I wrap an arm around her to support her as she walks, only limping a little. Her boots are fucking ridiculous—probably some designer shit.

Can’t say I’m surprised. Dalton told me she works in the cosmetics industry. I’ll do whatever I have to do to get us both through this and then I’ll have a good party story, too. The time I survived a plane crash with Wilderness Barbie.

CHAPTER FIVE

Trinity

This was a bad idea. We’re just going to freeze to death faster out here in the open, where the wind blows snow directly into our faces.

I’ve thought about how awful it would be to die by drowning or fire. Ironically, I’ve also considered how horrible going down in a plane crash would be, knowing you were plunging to your death for however long it took to hit the ground. Even with my propensity for worrying about things that probably won’t happen, I’ve never wondered what it would be like to freeze to death.

Until now.

We set out from the wooded area many hours ago and we haven’t seen any sign of shelter. Sometimes we pass through groupings of trees where we get a break from the wind, but mostly we’ve just been walking through snow. It’s about a foot deep in some places and up to my knees in others, thanks to drifting.

“Whose turn is it?” Lincoln turns around and looks at me. “Am I up?”

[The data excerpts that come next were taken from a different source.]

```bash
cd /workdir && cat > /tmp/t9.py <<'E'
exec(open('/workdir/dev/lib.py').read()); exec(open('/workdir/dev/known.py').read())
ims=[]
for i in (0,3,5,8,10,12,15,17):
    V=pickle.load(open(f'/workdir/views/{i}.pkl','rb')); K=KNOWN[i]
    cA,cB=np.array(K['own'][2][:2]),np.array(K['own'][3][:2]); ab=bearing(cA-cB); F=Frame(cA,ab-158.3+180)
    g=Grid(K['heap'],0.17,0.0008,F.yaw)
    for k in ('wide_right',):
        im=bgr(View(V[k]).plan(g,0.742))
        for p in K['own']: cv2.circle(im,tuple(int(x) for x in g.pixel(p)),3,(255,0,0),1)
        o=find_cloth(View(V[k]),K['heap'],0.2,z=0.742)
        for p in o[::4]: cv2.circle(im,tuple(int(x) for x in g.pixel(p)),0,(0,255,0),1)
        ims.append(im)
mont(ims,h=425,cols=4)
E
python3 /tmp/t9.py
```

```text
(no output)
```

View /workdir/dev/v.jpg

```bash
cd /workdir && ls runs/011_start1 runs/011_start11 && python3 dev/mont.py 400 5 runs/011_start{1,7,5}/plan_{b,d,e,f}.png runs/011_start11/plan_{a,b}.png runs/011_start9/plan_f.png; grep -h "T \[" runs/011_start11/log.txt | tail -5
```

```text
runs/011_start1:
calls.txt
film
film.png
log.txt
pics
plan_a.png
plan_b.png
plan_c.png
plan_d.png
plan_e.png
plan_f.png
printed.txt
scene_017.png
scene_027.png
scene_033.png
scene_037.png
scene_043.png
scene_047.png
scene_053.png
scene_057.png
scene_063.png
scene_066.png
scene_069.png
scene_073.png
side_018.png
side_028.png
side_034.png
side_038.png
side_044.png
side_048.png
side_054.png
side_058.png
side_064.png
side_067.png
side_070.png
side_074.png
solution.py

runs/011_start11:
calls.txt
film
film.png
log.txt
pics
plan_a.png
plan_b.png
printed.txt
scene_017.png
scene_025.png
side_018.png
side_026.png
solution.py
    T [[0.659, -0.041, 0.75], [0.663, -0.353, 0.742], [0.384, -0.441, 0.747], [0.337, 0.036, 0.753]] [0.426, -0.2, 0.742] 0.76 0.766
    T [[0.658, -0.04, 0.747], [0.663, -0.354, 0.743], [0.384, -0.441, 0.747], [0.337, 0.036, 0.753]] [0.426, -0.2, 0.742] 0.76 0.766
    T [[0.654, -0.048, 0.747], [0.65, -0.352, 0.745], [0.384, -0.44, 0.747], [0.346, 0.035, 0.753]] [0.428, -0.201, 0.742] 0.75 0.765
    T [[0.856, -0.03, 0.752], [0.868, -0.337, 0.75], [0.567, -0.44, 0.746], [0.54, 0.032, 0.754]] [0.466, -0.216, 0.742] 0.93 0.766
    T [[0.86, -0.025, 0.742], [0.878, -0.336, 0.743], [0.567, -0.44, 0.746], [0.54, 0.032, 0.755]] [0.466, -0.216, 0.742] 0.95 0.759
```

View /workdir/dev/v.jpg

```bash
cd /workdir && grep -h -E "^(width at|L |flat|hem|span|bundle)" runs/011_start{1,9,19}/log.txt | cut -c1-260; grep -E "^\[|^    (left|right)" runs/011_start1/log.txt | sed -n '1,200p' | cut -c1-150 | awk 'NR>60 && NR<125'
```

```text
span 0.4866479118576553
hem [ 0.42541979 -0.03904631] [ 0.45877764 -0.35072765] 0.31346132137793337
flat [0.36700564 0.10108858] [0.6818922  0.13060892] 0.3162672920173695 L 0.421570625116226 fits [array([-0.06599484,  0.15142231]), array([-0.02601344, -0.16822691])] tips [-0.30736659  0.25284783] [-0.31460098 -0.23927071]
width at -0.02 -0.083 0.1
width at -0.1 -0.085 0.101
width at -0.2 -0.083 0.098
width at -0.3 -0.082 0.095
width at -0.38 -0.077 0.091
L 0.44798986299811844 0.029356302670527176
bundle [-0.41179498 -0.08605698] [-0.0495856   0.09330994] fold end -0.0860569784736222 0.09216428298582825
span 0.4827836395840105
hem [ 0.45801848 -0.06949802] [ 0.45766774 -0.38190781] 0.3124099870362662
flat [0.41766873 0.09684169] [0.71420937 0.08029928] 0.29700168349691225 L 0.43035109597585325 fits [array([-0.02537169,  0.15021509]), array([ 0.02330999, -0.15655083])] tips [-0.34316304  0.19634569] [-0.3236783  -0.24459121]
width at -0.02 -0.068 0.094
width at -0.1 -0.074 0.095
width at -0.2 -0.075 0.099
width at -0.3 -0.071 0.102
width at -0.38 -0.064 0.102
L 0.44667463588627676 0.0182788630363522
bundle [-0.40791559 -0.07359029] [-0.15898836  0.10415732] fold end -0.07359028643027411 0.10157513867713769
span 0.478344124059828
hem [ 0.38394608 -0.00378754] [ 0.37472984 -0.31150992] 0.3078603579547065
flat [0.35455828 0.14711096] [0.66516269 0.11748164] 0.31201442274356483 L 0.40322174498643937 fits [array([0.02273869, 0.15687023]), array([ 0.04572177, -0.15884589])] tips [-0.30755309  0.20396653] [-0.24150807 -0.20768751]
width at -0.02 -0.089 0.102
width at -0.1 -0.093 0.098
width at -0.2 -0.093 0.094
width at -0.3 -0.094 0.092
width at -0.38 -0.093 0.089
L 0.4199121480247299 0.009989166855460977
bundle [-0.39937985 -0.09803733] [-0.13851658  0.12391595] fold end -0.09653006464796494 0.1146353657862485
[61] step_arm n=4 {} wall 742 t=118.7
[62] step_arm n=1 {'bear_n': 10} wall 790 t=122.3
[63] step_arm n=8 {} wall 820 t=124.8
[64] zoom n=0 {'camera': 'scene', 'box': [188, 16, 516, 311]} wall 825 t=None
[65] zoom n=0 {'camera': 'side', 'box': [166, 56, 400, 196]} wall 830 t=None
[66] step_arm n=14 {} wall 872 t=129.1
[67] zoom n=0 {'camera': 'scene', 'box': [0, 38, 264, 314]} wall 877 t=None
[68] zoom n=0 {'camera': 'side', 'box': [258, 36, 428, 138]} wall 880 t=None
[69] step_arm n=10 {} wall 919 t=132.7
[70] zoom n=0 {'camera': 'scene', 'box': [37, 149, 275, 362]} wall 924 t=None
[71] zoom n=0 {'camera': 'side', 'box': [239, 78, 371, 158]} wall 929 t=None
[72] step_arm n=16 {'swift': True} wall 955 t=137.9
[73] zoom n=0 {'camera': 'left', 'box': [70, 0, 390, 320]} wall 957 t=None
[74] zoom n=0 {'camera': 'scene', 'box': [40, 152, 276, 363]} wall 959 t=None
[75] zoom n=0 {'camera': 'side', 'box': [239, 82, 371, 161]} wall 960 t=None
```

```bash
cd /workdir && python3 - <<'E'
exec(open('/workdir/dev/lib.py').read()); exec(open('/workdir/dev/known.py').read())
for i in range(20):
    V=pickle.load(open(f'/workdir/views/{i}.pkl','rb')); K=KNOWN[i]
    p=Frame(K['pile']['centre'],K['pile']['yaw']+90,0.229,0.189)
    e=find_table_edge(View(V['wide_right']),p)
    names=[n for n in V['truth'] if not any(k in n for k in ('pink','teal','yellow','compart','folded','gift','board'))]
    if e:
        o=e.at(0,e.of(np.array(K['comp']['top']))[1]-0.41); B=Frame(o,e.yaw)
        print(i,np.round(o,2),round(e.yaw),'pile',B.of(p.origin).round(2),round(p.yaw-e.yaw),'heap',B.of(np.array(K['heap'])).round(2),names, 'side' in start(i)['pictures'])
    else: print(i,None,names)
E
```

“Yeah, it’s you. Fourth grade.”

He told me when we set out from the forest that we needed to keep our minds occupied every minute because it would help us keep moving forward. We talked about our jobs and homes and I told him everything there is to know about my cat, Karma. Then I thought of this little exercise, where we each tell the other person everything we can remember about every year we went to school. We’ve already been through kindergarten (when I peed my pants and had to miss the class holiday party to go home and change clothes), first grade (when Lincoln broke his arm falling out of a tree), second grade (fairly uneventful for both of us), and third grade (Lincoln kissed his first girl and I won the spelling bee).

Everything hurts. It’s not just my ankle but my entire body. And cold isn’t enough of a word for what it’s like to be out here. It’s a bone-deep pain that almost burns. The only way I’m able to keep putting one foot in front of the other is that I know I’ll die if I stop.

“I had Mr. McGill for a teacher,” Lincoln says, yelling so I can hear him over the wind. “He brought his golden retriever to school with him every day; her name was Cookie.”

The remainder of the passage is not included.